Read more at https://catholicinrecovery.com.

Juan ‘needed to be part of’ Catholic in Recovery ministry

Although he has not struggled personally with addiction or recovery, Juan Yniguez, immediate past chair of the parish pastoral council at Our Lady of the Assumption, has seen family members suffer from alcoholism and other addictions.

“I had a wonderful upbringing (in Sacramento and Carmichael) with my family, but I also saw good people in some cases cut down from addictions or die from them,” he says. “So I wanted to honor them by having Catholic in Recovery at our parish. And I knew if we offered the ministry that I needed to be a part of it.”

Juan, who retired after a lengthy career in politics, higher education administration and policy, has been a member of Our Lady of the Assumption for the past 20 years. “I have a strong belief in social justice,” he notes. “Pope Francis’ encyclical, ‘The Joy of the Gospel,’ says we – the Church – need to smell like the sheep who we serve.

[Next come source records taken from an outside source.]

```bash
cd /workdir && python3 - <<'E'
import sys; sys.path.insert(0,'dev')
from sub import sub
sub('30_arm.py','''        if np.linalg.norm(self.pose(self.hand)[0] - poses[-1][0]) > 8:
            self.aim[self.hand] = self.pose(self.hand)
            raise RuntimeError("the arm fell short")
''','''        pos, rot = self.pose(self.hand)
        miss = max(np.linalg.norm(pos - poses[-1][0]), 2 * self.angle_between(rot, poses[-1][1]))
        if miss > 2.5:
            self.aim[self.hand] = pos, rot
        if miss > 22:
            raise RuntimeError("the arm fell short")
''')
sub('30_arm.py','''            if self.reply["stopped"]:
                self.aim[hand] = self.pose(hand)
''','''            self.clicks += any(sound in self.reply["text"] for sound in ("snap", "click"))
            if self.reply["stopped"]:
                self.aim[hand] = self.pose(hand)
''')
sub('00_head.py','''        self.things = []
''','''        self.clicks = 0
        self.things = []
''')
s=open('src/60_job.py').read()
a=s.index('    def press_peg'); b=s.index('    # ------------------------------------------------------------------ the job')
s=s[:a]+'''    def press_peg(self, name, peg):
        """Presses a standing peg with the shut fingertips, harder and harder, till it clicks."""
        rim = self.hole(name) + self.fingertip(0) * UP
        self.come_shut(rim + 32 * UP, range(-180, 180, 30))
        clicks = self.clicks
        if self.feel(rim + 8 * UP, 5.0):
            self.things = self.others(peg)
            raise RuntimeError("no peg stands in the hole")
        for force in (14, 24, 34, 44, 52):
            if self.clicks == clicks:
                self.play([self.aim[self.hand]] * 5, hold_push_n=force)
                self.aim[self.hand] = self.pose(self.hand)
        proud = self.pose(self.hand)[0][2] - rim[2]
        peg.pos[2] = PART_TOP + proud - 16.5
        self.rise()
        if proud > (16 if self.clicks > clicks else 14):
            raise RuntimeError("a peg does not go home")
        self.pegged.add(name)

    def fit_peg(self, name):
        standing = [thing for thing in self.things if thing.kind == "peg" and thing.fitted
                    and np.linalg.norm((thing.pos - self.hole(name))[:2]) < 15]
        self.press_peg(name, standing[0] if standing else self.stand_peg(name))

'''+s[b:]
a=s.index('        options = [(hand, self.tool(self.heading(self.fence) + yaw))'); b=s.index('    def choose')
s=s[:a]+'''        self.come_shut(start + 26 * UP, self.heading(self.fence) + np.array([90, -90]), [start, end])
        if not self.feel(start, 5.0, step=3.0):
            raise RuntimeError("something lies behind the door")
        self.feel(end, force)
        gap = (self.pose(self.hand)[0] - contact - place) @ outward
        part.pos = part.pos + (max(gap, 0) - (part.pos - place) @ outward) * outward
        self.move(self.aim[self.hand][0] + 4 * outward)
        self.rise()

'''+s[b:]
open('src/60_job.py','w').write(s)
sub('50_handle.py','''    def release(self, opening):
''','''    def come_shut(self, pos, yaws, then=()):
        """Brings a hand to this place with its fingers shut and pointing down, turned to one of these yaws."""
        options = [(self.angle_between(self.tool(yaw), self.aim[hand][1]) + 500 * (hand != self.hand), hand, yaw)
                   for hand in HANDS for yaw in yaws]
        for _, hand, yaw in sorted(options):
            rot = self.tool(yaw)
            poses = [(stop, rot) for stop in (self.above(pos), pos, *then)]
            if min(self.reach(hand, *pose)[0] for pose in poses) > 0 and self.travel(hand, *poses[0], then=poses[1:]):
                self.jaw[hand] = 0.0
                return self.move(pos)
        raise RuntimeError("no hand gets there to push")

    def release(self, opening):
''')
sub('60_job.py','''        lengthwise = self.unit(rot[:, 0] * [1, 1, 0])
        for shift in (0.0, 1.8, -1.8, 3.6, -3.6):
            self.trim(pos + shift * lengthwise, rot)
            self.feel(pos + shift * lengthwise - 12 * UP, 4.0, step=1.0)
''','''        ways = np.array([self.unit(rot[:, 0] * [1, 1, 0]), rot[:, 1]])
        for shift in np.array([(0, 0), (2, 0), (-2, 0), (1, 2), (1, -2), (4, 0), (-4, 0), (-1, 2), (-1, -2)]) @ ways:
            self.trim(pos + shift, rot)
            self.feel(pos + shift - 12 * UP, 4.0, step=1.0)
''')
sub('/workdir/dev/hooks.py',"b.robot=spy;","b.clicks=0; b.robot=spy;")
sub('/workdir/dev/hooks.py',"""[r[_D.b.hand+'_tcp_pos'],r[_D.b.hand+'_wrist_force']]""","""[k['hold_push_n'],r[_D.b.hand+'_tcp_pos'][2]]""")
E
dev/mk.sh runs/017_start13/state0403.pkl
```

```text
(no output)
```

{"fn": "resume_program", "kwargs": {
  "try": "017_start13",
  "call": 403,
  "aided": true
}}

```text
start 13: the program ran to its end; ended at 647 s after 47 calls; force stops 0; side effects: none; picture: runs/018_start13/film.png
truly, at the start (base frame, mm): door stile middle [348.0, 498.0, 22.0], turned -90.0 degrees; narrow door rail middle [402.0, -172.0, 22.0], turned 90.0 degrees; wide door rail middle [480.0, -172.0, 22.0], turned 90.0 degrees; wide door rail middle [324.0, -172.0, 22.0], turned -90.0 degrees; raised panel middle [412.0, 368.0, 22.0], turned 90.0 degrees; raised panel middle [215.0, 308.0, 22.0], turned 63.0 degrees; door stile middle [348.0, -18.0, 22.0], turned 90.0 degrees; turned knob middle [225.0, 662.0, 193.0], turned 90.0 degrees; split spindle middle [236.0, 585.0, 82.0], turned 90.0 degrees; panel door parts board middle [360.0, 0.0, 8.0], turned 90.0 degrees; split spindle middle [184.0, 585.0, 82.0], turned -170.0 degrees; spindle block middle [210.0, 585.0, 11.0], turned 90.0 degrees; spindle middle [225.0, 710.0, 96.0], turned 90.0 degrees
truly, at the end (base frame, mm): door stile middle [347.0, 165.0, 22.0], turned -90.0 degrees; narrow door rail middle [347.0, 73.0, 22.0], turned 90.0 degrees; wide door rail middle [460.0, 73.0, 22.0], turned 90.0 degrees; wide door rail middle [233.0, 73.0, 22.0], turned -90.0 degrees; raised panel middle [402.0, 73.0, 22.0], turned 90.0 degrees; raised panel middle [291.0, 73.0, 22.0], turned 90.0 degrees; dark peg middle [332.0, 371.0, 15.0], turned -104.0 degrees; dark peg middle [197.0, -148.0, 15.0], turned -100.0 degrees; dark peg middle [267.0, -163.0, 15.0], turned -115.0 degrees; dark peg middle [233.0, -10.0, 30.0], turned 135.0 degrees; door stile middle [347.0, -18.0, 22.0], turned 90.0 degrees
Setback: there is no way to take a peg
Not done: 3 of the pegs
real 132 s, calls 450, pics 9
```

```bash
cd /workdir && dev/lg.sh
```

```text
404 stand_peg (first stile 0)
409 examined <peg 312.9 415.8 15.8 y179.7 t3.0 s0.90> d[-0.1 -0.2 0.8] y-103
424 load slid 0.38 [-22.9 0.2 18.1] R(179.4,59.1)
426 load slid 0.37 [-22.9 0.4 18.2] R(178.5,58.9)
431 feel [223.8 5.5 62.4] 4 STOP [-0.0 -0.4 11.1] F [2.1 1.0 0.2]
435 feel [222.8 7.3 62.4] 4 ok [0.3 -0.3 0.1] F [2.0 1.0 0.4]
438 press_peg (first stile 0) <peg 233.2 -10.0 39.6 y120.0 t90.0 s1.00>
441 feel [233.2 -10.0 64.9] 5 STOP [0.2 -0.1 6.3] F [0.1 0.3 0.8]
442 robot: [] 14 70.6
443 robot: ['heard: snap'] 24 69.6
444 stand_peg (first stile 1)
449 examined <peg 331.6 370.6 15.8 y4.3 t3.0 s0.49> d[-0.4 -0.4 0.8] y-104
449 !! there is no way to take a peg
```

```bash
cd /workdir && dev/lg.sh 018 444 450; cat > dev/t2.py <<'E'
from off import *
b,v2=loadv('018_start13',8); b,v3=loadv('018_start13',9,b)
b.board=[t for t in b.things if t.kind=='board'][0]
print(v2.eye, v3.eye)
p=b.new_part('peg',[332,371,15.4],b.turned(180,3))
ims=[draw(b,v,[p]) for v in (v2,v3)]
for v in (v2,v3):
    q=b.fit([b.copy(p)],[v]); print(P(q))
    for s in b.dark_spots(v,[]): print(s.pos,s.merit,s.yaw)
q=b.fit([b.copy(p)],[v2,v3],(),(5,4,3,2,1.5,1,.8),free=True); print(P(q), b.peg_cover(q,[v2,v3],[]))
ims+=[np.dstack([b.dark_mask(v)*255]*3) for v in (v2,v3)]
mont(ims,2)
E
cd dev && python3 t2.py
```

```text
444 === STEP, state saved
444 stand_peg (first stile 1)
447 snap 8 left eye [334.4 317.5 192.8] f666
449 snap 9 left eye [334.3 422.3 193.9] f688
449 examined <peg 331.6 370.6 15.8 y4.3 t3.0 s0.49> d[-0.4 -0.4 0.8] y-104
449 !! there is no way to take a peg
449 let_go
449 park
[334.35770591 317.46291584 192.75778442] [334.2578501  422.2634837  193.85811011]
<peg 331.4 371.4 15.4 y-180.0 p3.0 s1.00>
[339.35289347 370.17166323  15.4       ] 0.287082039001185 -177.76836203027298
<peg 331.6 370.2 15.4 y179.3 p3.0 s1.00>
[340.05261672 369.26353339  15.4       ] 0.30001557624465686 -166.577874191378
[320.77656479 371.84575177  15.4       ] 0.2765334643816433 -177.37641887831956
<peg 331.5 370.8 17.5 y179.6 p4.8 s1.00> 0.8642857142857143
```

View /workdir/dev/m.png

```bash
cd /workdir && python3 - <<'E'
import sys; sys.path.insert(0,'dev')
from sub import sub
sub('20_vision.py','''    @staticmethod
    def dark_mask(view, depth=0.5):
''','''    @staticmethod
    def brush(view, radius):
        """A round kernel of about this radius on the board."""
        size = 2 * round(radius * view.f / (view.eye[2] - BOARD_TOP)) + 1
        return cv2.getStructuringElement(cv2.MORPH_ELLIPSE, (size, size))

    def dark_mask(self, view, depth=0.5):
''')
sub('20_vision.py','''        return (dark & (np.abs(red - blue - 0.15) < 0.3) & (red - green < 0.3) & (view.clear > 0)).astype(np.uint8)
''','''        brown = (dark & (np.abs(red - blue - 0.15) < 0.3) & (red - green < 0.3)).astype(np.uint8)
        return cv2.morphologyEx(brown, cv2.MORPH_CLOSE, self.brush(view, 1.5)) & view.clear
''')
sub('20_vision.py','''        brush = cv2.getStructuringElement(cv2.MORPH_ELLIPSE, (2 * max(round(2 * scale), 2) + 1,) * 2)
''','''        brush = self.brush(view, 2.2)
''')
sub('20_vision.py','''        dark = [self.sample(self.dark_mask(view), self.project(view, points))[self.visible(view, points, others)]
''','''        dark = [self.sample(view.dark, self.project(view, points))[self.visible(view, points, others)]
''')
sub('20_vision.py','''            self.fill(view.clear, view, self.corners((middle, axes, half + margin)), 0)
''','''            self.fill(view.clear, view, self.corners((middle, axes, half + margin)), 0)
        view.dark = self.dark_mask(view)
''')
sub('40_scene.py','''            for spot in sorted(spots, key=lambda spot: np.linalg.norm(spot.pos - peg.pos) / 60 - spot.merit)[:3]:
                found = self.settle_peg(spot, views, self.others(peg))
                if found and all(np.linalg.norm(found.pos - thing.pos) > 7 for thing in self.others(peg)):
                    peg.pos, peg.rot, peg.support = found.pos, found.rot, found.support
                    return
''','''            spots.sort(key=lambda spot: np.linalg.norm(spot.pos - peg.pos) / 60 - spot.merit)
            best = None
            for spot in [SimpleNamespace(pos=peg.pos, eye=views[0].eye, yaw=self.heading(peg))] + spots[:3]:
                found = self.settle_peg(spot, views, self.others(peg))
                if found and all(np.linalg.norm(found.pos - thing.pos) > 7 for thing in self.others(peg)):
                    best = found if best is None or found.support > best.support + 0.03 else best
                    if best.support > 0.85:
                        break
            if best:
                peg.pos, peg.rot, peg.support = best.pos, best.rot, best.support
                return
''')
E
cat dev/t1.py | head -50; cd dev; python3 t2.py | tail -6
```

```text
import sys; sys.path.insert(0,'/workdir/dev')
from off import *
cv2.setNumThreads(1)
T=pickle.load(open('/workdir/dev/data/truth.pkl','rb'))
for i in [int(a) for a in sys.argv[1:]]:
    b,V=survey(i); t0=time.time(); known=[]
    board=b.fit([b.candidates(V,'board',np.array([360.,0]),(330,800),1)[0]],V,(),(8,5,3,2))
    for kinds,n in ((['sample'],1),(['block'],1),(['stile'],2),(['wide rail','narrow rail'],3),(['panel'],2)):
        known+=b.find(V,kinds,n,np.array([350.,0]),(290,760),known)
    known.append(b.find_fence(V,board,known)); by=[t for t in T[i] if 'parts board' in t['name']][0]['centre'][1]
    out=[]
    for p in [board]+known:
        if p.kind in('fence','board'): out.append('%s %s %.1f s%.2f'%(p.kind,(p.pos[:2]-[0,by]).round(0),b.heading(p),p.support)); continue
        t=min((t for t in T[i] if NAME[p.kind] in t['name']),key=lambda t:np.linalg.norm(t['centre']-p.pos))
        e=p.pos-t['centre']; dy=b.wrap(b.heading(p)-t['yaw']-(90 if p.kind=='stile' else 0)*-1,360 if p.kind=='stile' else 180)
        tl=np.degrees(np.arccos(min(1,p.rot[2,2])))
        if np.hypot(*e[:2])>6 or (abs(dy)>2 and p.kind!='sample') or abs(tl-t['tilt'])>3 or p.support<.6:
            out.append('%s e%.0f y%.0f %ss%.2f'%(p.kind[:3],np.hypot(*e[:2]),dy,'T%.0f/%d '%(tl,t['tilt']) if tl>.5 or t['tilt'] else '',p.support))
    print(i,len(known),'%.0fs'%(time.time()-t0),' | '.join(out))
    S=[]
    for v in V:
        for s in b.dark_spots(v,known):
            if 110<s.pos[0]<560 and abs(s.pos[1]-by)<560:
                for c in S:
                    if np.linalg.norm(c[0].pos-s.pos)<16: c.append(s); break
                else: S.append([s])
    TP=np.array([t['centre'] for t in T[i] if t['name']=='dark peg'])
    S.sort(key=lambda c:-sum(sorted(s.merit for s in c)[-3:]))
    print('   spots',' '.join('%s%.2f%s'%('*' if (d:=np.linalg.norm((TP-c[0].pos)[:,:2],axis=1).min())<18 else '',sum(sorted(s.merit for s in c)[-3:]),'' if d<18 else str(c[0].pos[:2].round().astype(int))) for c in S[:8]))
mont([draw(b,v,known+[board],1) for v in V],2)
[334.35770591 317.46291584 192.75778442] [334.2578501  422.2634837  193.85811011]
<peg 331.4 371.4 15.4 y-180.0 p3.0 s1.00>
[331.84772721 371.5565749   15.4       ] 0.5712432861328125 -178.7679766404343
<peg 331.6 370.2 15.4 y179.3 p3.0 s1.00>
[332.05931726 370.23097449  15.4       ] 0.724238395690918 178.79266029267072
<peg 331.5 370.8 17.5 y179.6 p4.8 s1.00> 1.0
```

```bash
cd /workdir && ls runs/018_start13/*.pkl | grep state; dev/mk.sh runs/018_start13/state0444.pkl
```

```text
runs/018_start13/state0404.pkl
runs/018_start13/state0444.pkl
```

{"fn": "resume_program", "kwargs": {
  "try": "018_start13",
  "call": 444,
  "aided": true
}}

We need to be intimately involved with our flock. That resonates with me. We need to have ministries that help people with spiritual and physical needs.”

By attending CIR meetings, he realized how valuable they were to him. “I have my own struggles, temptations and demons, if you will, and I realized I needed to go through this process as well. I think everyone should have exposure to some sort of 12 step program and CIR has elements of it. You don’t have to be addicted to anything to benefit from the methodology. It’s accountability for yourself and basically presents a plan of life that blends with our Catholic tradition and teaching.”

Participants in CIR are attracted to its faith component and the informal way of participating, Juan concludes. “Our overwhelming response in the past few years is that people can let their hair down with us, as opposed to other recovery groups. They can talk about Jesus, the liturgy, and issues in Catholic terms, rather than in broad Christian or non-religious terms. The charism of this ministry is that it puts Catholicism to work on recovery and accountability.”